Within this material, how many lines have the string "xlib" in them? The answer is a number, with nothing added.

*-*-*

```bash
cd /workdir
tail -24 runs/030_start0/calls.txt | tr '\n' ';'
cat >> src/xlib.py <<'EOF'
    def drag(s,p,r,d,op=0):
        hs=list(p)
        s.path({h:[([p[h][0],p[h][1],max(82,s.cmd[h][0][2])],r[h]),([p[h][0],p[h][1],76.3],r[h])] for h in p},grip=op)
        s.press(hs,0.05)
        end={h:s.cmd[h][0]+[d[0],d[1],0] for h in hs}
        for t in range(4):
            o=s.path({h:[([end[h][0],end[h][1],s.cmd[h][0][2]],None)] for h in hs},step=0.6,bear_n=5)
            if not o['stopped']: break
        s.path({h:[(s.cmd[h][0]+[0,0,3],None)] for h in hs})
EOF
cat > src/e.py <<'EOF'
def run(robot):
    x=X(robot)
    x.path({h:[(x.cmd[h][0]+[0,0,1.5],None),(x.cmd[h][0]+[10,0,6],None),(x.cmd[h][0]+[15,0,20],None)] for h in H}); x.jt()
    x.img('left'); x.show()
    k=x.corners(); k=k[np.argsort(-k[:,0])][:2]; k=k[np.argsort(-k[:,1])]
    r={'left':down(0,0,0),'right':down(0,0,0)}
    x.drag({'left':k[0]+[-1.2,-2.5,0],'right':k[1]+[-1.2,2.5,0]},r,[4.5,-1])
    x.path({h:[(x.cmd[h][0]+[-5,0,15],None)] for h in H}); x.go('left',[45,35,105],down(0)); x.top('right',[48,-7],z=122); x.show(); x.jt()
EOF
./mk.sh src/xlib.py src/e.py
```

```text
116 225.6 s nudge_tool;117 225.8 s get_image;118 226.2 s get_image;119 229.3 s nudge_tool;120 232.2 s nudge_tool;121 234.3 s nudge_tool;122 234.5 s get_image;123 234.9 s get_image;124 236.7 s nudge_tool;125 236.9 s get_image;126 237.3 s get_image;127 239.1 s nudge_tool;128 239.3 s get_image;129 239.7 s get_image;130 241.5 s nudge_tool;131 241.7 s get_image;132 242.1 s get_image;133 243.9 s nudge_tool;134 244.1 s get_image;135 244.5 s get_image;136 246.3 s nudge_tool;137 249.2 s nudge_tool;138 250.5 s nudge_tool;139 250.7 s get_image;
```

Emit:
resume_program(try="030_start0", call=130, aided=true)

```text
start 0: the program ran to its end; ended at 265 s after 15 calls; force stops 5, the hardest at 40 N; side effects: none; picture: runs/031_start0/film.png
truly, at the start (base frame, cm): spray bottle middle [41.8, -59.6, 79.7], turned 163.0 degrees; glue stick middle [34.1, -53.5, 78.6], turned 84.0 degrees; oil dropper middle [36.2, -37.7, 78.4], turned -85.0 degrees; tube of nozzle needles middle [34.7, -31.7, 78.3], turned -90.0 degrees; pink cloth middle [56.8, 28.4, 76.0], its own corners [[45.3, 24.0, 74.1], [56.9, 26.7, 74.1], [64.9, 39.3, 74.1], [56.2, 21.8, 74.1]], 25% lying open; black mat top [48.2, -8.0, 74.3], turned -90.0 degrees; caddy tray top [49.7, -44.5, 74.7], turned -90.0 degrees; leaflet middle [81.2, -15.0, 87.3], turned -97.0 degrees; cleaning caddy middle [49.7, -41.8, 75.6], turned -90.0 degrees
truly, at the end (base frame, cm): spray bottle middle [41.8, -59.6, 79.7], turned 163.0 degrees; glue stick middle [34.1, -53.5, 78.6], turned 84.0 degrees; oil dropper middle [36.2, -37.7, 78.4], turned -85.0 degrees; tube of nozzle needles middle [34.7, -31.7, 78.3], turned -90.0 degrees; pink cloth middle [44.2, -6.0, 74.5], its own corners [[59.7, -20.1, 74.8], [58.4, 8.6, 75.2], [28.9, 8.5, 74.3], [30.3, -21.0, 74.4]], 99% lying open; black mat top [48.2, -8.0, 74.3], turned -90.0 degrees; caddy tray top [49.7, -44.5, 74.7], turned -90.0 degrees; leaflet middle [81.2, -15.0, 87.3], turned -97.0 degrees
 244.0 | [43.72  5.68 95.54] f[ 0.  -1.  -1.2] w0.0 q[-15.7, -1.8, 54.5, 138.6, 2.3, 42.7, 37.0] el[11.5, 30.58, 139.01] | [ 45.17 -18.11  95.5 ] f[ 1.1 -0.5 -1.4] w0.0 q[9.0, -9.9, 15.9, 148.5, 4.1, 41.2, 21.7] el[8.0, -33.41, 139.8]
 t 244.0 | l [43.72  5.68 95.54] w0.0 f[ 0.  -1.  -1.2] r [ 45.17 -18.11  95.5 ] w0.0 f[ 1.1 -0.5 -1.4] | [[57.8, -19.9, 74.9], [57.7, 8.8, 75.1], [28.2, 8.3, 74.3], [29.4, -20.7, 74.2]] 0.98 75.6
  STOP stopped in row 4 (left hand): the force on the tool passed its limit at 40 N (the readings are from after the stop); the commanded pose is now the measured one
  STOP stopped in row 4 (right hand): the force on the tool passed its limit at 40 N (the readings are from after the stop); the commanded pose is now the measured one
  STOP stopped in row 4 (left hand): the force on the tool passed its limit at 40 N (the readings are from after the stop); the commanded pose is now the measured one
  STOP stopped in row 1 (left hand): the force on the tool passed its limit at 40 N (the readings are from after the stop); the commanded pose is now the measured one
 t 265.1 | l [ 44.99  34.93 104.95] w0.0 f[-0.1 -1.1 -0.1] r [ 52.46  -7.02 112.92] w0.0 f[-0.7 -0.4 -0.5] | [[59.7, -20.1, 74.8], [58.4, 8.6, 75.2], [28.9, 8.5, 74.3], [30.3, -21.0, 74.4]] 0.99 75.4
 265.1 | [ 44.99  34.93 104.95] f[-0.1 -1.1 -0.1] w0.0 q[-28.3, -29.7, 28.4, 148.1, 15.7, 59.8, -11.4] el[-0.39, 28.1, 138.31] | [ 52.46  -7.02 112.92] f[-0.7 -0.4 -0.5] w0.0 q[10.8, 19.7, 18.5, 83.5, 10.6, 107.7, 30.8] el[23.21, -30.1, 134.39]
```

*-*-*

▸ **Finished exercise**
2